Chopin was born Fryderyk Franciszek Chopin in the Duchy of Warsaw and grew up in Warsaw, which in 1815 became part of Congress Poland. A child prodigy, he completed his musical education and composed his earlier works in Warsaw before leaving Poland at the age of 20, less than a month before the outbreak of the November 1830 Uprising. At 21, he settled in Paris. Thereafter—in the last 18 years of his life—he gave only 30 public performances, preferring the more intimate atmosphere of the salon. He supported himself by selling his compositions and by giving piano lessons, for which he was in high demand. Chopin formed a friendship with Franz Liszt and was admired by many of his other musical contemporaries, including Robert Schumann.
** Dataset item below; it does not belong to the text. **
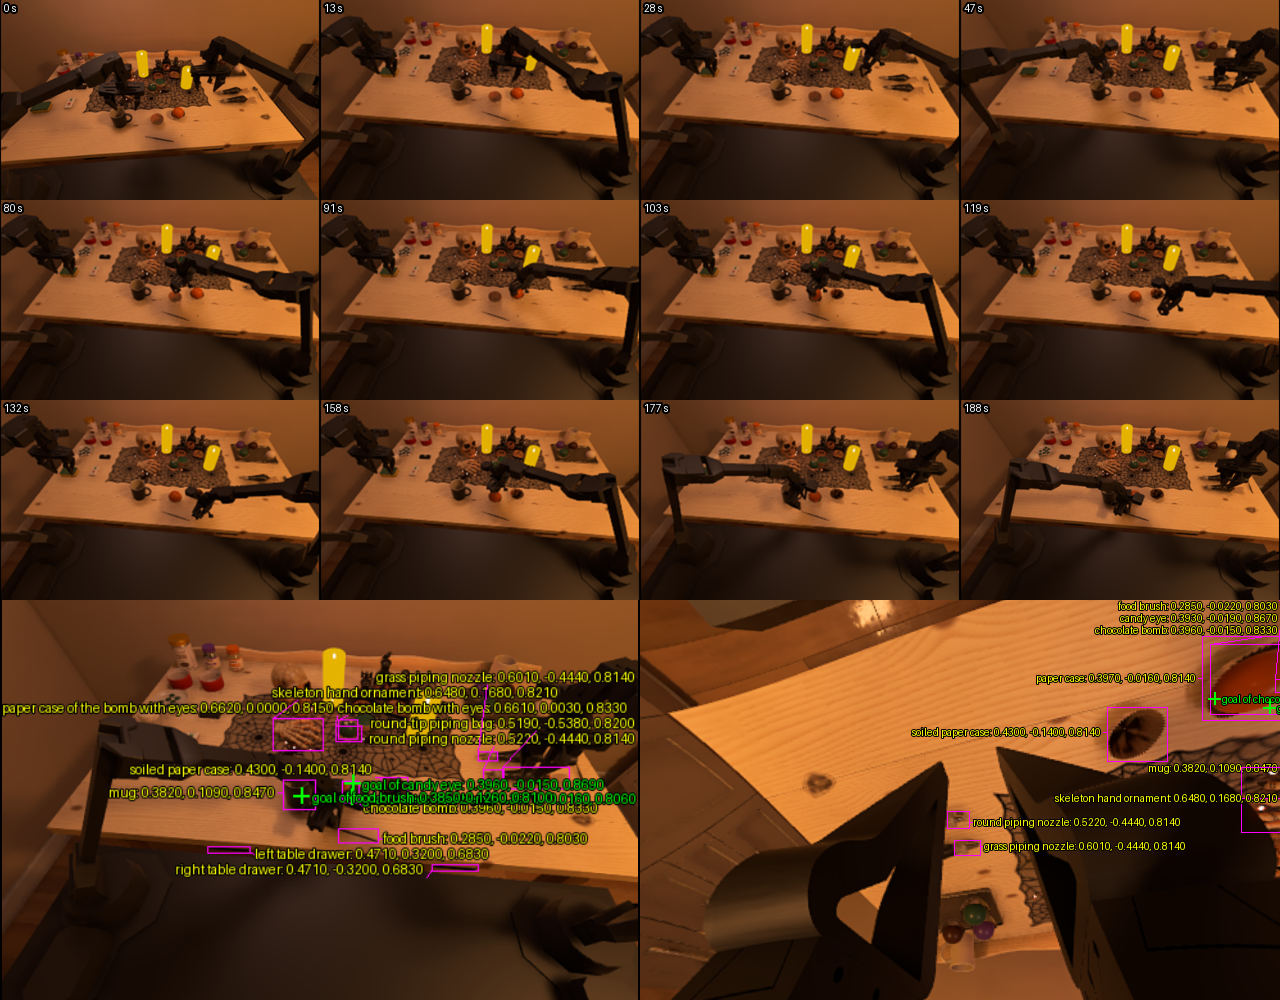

After a failed engagement to Maria Wodzińska from 1836 to 1837, he maintained an often troubled relationship with the French writer Amantine Dupin (known by her pen name, George Sand). A brief and unhappy visit to Majorca with Sand in 1838–39 would prove one of his most productive periods of composition. In his final years, he was supported financially by his admirer Jane Stirling, who also arranged for him to visit Scotland in 1848. For most of his life, Chopin was in poor health. He died in Paris in 1849 at the age of 39, probably of pericarditis aggravated by tuberculosis.
All of Chopin's compositions include the piano. Most are for solo piano, though he also wrote two piano concertos, a few chamber pieces, and some 19 songs set to Polish lyrics. His piano writing was technically demanding and expanded the limits of the instrument, his own performances noted for their nuance and sensitivity. His major piano works also include mazurkas, waltzes, nocturnes, polonaises, the instrumental ballade (which Chopin created as an instrumental genre), études, impromptus, scherzos, preludes and sonatas, some published only posthumously. Among the influences on his style of composition were Polish folk music, the classical tradition of J. S. Bach, Mozart, and Schubert, and the atmosphere of the Paris salons of which he was a frequent guest. His innovations in style, harmony, and musical form, and his association of music with nationalism, were influential throughout and after the late Romantic period.
Chopin's music, his status as one of music's earliest celebrities, his indirect association with political insurrection, his high-profile love-life, and his early death have made him a leading symbol of the Romantic era. His works remain popular, and he has been the subject of numerous films and biographies of varying historical fidelity.